PERVANE 3

-Öldün mü ulan Nebi? Kalk bi tepki versene! Nebi oğlum kalksana, oğlum kime diyorum?

İçtiği biralar yaz sıcağında kafasına giren şoförü iki kez uyardı Nebi ile Necip ama o dinlemedi. Hala ısrarla arkaya dönerek konuştuğundan karşıdan gelen kamyonun şeridine girdi. Önüne döndüğünde kamyona çarpmasına sadece beş on metre mesafe kalmış, panikle direksiyonu kendi şeridine kırınca araba şarampolden aşağı yuvarlanmıştı. Şoför baygın halde önde yatıyor, Nebi ise Necibin kucağında inliyordu. Necip bir kaç sefer daha dürtünce Nebi gözünü nihayet açtı:

-Kulağımda bir çınlama var, sanki kulağım koptu. Kulağım mı koptu lan benim, nerde kulağım?

Savrulmanın etkisiyle Nebi kulağını kapıya çarpmış, şükür bir şey olmadığından sadece kulağı uyuşmuştu. Necip ceket cebinden cep aynasını çıkarıp Nebiye uzattı. Nebi önce kulağına sonra yüzüne bakınca herhangi bir yaralanmanın söz konusu olmadığını anladı.

-Oh çok şükür, ucuz atlattık.

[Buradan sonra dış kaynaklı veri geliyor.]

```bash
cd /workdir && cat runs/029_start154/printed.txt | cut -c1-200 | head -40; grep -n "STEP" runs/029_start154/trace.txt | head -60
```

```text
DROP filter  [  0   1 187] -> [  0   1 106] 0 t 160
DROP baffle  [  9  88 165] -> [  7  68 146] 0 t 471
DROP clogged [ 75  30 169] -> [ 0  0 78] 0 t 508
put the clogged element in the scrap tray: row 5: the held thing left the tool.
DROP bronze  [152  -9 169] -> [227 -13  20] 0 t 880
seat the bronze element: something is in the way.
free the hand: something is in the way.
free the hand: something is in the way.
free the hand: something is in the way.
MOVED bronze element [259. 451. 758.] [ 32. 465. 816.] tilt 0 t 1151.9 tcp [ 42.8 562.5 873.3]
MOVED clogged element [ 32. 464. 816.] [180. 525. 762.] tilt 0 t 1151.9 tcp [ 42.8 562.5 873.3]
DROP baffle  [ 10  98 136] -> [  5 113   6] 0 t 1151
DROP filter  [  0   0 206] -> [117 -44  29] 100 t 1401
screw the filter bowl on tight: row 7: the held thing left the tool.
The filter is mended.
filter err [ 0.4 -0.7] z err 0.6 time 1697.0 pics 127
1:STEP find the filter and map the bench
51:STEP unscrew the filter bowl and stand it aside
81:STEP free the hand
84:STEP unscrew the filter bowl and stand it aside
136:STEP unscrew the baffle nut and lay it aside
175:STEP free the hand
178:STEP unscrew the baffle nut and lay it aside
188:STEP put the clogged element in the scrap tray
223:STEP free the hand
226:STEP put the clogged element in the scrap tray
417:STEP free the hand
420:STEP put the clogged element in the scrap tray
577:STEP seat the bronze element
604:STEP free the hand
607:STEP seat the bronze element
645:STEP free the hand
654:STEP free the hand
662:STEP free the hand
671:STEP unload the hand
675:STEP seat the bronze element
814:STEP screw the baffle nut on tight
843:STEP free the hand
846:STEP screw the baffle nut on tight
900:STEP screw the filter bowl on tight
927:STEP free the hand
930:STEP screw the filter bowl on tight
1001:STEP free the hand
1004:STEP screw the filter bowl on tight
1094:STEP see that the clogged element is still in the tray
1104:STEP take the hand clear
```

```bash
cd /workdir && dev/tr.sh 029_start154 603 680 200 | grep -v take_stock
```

Necip bu adi öldü mü yoksa, sapanla taş yemiş serçe gibi hareketsiz yatıyor. Dürt hele şu namussuzu!

Necip hemen kapısını açıp arabayı dolandı. Gidip şoförün kapısını açarak adamın kafasını direksiyondan kaldırdı. Şoförün direksiyona vurduğu için kafasının sağ tarafı hafifçe kanıyor, dışarıdan bakıldığında başka bir yaralanması olmadığı belli oluyordu. Necip belinden tutarak adamı kaldırıp arabadan çıkardı. Sonra biraz soluklanıp iki koltuk altına girerek adamı yere yatırdı. Güneşin sıcağı şoförün yüzüne vuruyor adam belli belirsiz bir tonlamayla yerde inliyordu. Nebi ise Necip adamı indirirken işemeye gitmiş, elleri ayakları titrediğinden biraz da üstüne işeyerek geri gelmişti.

-Sadece başı kanıyor Necip, iç kanama falan olmasın.

-Merak etme ambulansı da merhumun ailesini de aradım. Gelirler birazdan.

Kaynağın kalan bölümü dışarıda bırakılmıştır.